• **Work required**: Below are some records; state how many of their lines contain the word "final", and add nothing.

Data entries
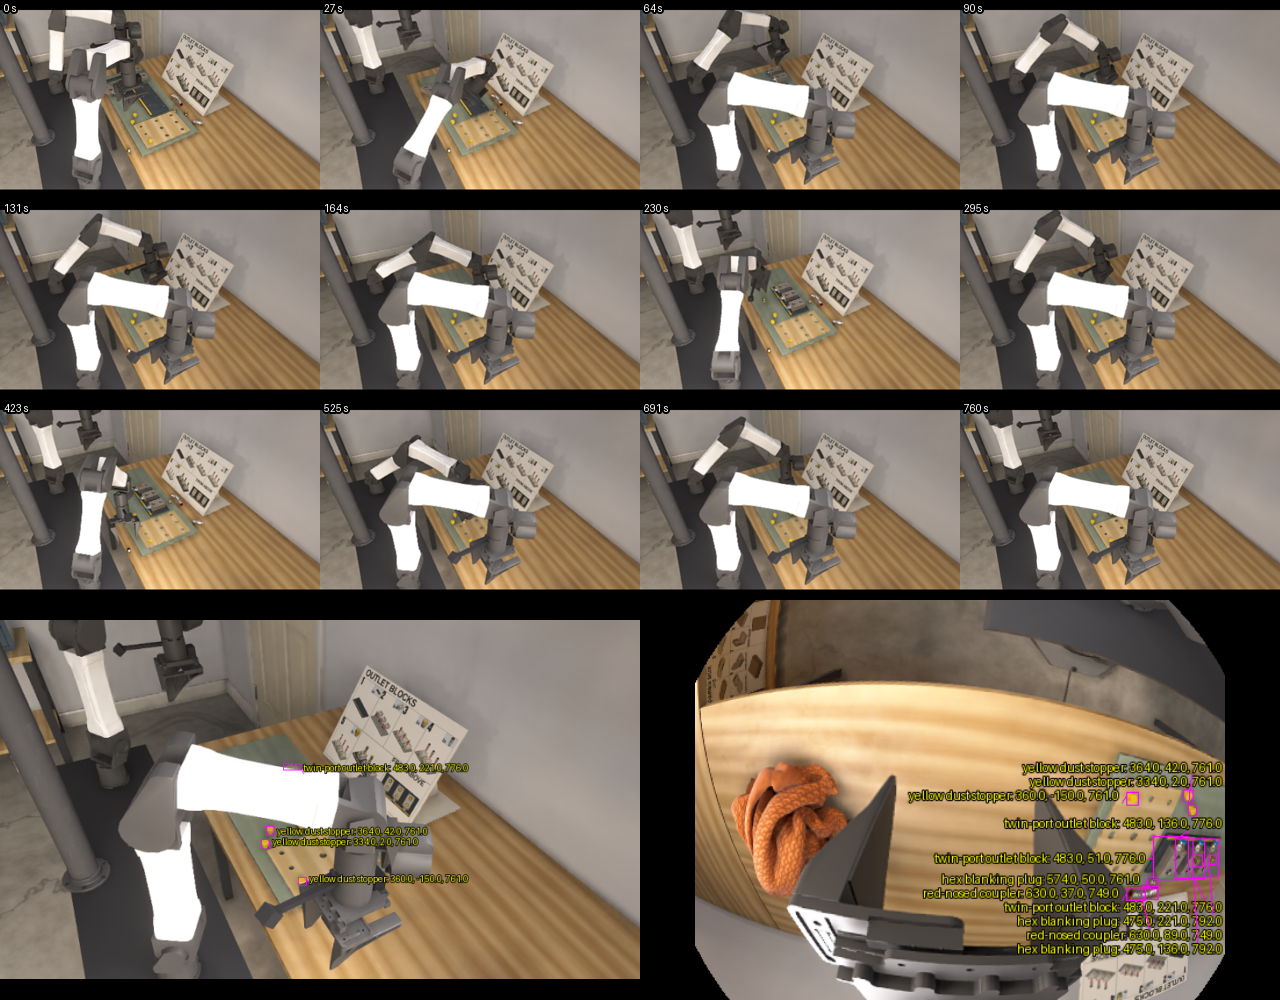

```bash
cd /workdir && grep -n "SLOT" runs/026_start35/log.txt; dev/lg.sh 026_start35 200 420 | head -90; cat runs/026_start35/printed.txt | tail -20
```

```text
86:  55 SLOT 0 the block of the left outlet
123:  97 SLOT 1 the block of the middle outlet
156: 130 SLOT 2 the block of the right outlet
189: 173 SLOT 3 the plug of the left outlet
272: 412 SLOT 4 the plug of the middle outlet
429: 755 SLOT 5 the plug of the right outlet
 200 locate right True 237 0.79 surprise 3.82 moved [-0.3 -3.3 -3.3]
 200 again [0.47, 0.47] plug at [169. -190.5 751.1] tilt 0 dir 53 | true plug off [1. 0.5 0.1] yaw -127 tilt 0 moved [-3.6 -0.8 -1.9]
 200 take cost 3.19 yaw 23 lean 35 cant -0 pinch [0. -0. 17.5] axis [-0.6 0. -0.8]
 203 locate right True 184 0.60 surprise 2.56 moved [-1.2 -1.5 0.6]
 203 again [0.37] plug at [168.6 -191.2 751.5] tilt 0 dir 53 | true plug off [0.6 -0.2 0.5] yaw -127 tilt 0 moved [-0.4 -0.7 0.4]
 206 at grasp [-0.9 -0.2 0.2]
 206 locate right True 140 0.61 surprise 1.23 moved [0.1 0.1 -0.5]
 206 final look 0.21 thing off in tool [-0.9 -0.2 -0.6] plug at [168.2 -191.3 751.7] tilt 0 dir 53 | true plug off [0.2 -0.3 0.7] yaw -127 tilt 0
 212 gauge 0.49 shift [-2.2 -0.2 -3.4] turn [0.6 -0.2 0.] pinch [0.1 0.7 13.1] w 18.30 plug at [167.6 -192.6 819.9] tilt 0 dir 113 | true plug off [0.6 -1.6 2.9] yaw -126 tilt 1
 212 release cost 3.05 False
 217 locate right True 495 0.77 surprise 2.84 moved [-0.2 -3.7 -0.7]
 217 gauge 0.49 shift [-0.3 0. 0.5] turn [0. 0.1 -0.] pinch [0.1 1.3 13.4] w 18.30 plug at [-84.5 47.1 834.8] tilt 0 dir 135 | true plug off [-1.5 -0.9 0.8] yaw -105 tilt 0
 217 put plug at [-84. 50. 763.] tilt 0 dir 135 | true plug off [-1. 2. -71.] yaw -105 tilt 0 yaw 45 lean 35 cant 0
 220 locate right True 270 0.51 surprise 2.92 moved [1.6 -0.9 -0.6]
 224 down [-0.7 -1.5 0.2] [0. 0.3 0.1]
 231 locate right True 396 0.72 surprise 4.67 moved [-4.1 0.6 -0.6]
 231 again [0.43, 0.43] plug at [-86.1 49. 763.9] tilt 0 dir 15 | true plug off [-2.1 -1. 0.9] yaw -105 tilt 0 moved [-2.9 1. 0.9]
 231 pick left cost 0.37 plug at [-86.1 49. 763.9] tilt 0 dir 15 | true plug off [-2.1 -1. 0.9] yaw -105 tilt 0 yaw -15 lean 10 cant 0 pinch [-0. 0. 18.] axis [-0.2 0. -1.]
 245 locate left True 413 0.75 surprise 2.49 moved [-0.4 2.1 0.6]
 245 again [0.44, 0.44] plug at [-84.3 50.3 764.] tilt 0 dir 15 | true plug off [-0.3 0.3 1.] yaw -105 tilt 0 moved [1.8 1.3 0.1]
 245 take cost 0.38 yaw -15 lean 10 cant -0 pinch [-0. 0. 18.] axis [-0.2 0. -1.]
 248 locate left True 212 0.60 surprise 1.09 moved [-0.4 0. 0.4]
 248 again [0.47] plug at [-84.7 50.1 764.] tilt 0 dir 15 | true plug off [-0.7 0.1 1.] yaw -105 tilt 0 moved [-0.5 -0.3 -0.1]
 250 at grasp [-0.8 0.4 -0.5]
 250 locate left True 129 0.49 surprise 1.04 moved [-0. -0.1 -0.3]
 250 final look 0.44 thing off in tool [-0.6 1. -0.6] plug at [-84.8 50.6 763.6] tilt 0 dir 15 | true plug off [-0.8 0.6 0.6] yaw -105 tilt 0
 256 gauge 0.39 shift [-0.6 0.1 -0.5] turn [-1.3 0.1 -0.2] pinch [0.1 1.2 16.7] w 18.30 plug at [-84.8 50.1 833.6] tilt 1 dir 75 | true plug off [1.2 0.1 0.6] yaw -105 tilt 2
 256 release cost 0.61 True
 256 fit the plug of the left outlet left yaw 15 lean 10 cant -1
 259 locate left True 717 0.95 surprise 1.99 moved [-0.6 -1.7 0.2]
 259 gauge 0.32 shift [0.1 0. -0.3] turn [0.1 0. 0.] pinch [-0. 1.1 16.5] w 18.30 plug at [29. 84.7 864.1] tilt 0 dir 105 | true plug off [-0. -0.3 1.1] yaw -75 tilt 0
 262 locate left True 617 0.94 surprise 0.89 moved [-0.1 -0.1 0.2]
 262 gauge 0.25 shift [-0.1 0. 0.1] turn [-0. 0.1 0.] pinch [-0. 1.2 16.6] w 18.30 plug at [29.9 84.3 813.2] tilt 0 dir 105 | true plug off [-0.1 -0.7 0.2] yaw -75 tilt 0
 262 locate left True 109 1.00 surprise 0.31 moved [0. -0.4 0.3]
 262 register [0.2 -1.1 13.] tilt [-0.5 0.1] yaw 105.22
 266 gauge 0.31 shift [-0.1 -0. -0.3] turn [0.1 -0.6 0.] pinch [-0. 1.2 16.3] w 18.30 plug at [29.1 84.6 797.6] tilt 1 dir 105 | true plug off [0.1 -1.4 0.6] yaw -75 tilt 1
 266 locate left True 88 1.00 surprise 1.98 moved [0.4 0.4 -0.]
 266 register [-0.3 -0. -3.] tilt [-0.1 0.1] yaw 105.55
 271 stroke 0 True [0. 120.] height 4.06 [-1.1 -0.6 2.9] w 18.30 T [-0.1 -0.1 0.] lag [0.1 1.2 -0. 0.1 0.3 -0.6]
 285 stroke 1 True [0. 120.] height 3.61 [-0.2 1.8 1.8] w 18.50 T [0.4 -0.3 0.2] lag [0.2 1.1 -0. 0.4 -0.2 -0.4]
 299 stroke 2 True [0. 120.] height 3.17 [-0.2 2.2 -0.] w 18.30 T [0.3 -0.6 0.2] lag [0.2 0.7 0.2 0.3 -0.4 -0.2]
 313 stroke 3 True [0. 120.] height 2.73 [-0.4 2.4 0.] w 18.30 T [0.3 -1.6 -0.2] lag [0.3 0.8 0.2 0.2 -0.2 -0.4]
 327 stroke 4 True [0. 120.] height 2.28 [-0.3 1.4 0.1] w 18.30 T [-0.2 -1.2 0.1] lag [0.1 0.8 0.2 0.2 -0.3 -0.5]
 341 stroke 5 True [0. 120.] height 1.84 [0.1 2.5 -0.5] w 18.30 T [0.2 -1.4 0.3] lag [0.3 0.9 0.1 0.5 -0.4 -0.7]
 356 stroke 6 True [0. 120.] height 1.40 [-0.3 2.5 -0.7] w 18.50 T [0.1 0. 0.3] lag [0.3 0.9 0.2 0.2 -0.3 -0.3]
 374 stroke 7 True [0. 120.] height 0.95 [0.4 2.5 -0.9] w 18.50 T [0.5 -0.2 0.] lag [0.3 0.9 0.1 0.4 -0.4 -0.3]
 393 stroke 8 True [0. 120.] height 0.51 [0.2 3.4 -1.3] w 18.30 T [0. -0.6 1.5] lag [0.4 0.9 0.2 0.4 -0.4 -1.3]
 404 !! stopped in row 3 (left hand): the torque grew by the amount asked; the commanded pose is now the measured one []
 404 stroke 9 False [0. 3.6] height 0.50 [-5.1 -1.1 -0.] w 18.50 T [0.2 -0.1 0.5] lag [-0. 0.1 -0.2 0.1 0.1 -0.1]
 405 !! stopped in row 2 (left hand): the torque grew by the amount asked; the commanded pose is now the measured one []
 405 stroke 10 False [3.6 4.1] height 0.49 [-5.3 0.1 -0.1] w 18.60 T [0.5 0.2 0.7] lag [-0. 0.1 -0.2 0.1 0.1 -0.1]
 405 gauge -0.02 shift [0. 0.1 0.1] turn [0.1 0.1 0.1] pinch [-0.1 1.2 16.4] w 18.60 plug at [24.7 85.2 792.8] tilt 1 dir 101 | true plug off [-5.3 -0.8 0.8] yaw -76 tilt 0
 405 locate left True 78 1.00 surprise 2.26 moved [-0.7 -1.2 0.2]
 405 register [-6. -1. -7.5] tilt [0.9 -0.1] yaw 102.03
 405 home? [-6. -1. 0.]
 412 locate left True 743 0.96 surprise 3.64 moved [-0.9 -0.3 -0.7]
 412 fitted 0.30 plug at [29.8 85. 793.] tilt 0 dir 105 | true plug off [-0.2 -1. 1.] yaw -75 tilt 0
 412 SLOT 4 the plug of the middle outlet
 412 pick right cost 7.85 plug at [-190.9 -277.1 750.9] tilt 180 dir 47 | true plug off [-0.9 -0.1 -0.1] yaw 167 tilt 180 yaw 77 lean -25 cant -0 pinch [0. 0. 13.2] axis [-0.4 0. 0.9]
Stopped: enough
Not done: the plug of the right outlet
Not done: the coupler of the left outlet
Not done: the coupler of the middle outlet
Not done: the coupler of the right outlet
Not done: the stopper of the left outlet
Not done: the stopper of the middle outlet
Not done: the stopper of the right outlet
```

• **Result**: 2